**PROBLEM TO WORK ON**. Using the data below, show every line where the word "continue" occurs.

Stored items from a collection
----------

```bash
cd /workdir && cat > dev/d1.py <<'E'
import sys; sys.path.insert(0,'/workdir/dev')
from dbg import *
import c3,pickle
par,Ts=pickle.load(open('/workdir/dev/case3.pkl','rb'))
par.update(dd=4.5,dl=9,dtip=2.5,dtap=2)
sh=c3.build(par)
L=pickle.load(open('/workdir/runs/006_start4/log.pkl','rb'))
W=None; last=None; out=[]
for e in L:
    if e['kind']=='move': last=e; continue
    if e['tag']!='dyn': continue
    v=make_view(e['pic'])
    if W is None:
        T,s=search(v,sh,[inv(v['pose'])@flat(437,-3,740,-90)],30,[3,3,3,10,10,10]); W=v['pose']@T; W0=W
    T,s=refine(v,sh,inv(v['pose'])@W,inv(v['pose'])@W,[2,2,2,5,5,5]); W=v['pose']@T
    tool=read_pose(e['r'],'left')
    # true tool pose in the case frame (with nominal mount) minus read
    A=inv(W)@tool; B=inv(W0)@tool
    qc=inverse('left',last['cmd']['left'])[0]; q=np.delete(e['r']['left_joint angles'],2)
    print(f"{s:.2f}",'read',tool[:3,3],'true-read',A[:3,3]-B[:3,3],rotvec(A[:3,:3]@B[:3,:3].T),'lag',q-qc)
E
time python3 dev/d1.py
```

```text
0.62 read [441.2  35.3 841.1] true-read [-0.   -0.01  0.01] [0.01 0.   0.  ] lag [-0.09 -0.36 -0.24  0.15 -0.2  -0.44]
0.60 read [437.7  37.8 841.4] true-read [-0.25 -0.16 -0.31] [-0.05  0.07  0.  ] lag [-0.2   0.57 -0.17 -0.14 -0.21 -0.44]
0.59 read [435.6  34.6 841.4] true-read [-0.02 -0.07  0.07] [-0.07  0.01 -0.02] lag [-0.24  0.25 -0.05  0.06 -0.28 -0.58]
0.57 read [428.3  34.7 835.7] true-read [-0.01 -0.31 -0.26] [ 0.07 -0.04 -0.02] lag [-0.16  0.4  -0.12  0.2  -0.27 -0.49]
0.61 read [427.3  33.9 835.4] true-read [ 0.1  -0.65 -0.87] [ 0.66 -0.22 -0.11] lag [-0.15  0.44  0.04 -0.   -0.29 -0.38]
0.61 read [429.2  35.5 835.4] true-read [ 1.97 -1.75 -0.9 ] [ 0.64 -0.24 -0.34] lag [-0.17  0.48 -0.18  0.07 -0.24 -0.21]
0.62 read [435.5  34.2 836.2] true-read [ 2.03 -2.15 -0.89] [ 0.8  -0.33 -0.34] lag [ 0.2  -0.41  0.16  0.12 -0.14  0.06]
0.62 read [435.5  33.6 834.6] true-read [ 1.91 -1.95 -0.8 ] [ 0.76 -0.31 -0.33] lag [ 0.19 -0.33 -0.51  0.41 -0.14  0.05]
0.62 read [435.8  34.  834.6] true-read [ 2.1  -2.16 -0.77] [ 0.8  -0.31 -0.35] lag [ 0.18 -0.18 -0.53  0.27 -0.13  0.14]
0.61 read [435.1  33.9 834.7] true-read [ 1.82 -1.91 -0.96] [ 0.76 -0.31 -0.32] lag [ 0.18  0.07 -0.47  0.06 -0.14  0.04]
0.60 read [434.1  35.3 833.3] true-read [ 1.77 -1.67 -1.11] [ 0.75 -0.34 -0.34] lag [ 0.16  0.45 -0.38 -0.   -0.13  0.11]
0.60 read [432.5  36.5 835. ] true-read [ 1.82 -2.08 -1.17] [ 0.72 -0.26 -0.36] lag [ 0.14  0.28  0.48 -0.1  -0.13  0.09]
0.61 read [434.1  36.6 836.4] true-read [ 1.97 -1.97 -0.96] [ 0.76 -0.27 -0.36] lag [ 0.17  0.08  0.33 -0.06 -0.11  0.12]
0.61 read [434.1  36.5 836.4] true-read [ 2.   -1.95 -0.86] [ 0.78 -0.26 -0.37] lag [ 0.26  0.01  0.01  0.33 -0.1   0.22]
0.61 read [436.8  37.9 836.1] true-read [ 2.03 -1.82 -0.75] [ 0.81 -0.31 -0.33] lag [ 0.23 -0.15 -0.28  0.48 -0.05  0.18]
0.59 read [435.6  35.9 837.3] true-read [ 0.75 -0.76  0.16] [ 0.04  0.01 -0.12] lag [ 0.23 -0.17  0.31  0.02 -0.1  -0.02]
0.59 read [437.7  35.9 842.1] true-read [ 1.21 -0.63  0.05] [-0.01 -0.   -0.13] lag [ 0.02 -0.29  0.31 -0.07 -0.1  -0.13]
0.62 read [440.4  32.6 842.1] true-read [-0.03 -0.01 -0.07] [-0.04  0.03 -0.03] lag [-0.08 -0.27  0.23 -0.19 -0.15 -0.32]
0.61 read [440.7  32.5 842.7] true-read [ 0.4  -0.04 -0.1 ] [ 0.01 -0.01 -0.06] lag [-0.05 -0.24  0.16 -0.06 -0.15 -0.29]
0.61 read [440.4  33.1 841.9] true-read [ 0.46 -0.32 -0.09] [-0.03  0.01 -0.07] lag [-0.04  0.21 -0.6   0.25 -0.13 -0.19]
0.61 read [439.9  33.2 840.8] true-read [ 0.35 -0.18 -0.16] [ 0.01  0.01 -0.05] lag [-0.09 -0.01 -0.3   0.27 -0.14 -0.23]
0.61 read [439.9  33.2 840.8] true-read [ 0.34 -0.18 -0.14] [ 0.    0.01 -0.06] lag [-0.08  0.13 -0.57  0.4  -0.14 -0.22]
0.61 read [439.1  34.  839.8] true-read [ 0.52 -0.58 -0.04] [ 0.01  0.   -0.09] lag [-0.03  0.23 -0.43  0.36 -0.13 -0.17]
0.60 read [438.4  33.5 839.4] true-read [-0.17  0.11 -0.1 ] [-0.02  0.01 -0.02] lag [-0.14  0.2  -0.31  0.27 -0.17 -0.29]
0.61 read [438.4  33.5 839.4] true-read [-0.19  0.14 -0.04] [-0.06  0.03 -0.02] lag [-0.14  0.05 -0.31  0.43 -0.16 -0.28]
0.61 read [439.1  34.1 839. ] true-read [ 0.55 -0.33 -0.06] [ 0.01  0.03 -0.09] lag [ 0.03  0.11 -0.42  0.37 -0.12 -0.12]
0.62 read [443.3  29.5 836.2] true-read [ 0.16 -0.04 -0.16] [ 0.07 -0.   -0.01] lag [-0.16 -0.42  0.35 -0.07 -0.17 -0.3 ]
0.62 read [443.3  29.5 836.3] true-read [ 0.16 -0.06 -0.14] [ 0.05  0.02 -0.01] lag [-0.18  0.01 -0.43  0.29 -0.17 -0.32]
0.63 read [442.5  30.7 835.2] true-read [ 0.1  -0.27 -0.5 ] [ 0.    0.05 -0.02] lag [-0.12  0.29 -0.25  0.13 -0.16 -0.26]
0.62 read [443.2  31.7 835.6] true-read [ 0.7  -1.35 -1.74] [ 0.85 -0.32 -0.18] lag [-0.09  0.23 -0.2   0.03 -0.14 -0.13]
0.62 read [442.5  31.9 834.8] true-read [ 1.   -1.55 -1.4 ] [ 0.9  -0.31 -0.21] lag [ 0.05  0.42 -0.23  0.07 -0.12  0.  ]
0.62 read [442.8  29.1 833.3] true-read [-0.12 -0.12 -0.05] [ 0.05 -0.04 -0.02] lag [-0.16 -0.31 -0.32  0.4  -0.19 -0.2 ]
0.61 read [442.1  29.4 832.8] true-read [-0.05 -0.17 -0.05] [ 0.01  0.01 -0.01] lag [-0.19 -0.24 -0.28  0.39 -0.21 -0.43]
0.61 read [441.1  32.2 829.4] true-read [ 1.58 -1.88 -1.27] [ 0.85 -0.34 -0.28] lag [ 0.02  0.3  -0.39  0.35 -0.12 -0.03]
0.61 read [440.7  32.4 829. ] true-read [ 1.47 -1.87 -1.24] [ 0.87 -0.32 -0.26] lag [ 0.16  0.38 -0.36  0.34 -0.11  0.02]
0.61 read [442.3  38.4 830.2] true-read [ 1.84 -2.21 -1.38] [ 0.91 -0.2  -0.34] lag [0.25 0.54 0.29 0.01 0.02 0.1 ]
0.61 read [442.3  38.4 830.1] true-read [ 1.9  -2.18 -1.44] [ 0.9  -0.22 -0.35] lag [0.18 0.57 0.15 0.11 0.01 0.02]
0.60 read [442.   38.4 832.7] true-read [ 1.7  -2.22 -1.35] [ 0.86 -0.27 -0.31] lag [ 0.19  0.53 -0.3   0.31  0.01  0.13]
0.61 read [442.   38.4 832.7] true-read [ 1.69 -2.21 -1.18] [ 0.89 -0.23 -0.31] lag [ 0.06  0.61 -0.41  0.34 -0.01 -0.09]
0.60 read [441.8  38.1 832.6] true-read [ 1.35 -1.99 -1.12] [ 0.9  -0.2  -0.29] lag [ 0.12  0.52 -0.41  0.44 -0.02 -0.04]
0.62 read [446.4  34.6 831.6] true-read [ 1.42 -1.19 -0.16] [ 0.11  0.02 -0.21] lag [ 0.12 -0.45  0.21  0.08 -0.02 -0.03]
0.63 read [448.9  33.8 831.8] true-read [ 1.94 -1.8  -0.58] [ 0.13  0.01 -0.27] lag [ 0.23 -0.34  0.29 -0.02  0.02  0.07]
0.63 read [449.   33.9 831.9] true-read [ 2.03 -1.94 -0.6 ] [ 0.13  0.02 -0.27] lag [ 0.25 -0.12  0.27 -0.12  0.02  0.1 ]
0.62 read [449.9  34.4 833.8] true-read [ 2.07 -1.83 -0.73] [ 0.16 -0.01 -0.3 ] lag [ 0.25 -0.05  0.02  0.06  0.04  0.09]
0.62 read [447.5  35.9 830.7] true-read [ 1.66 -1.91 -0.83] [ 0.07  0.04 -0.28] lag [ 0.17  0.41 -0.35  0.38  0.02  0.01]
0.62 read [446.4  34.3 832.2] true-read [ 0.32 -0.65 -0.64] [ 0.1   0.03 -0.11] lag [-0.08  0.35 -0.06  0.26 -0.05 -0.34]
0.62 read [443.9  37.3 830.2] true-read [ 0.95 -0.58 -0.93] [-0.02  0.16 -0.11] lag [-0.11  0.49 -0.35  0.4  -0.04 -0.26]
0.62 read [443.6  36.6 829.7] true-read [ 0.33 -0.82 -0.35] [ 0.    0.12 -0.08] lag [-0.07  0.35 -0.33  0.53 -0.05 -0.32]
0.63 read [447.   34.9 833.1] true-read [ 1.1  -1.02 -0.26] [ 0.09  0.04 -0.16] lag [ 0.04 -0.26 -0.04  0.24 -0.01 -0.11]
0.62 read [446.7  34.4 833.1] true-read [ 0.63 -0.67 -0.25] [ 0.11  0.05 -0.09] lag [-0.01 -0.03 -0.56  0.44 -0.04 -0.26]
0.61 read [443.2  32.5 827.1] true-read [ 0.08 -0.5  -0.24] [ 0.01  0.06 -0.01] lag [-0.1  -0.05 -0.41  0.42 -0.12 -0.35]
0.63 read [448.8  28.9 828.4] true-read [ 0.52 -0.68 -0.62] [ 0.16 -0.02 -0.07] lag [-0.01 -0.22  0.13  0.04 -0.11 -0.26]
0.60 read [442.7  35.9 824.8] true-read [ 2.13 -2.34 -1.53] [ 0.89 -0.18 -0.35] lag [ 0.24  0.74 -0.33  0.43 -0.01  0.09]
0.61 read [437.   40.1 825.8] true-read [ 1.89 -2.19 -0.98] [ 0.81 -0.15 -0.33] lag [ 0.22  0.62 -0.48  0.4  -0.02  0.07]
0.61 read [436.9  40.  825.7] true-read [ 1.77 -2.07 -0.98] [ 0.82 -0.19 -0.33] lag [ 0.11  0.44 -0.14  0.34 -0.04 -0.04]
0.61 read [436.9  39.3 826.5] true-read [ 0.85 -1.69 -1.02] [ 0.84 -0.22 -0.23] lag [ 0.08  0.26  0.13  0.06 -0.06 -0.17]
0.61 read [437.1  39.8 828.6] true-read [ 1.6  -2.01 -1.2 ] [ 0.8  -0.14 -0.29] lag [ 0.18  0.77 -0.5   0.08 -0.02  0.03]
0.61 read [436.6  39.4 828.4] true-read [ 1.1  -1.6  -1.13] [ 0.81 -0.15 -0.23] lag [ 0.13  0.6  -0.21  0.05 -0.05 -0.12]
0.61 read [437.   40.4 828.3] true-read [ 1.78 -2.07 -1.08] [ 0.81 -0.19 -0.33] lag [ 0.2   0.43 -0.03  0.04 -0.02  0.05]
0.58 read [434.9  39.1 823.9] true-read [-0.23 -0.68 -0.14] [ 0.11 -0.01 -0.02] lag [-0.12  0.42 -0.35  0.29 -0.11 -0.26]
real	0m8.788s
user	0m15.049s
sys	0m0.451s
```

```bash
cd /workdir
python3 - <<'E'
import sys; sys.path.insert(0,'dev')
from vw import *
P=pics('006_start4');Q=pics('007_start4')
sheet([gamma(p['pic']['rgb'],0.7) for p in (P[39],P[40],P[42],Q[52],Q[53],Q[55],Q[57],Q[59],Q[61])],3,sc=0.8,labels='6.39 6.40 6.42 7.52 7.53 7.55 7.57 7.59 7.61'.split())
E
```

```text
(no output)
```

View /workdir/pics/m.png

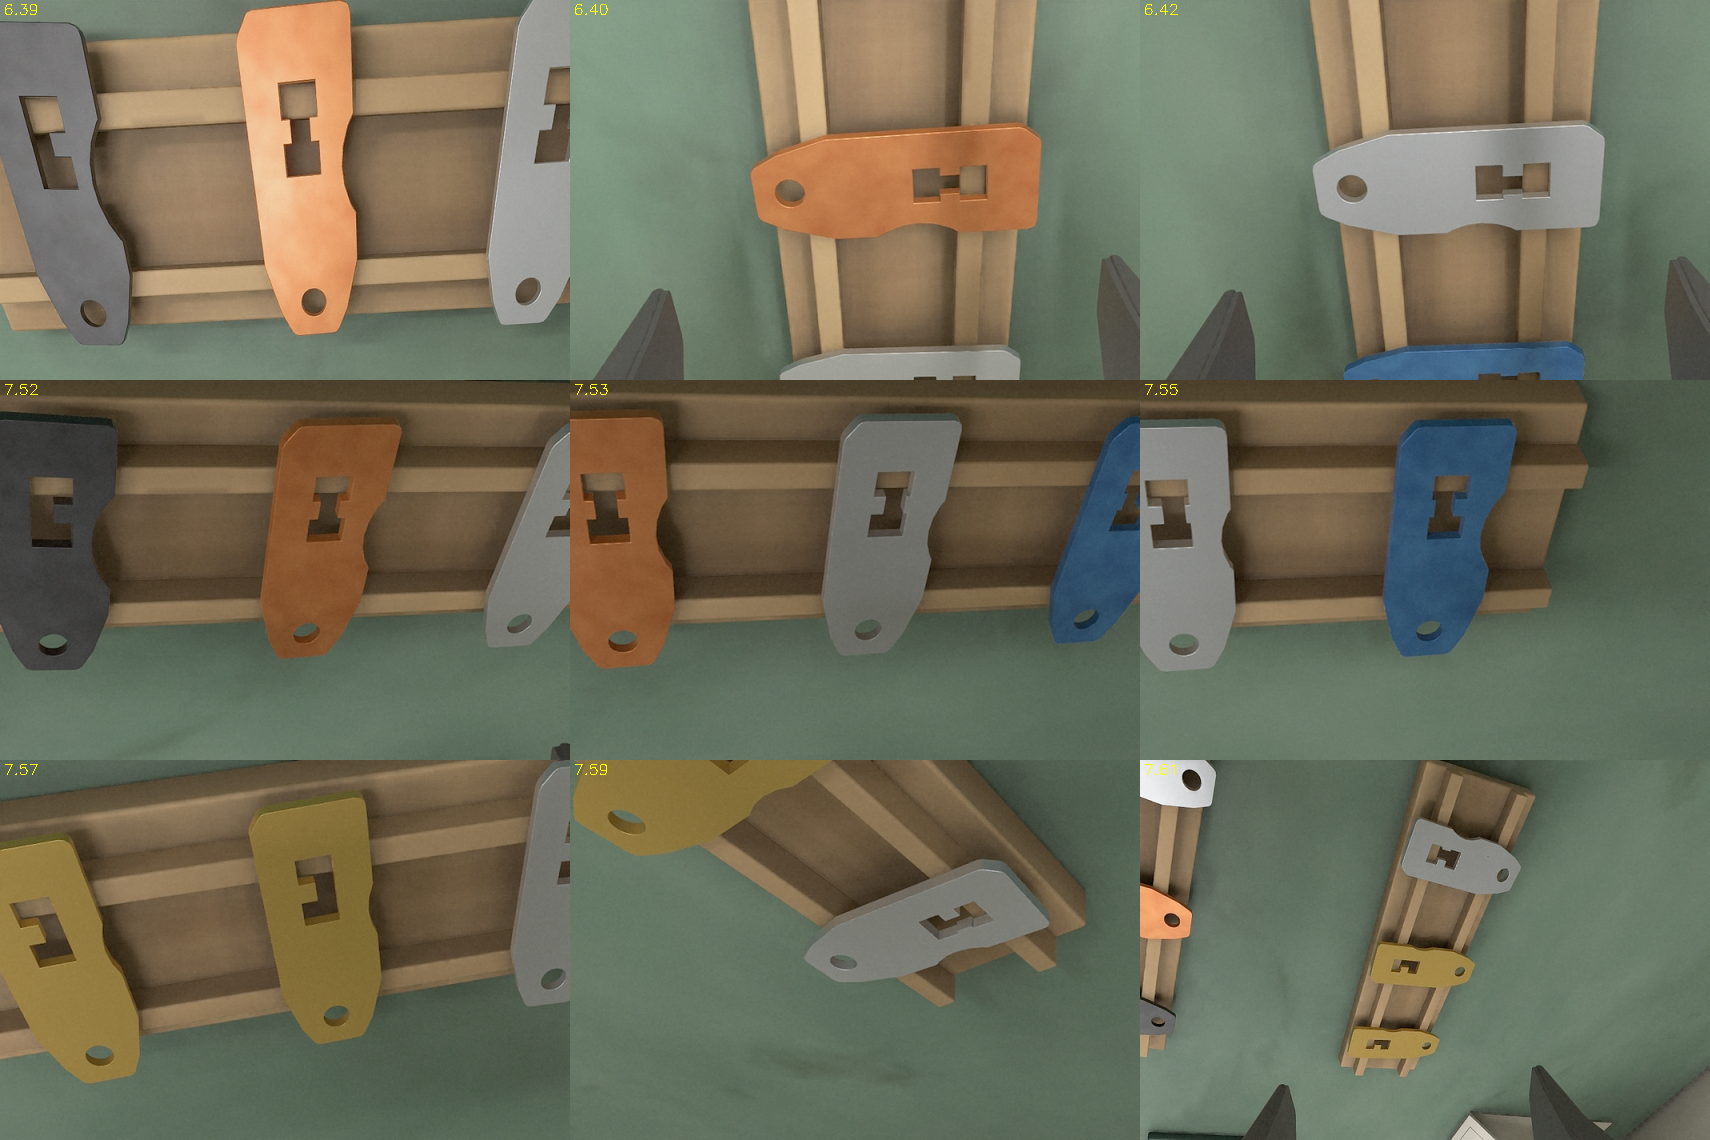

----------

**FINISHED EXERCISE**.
    if e['kind']=='move': last=e; continue
    if e['tag']!='dyn': continue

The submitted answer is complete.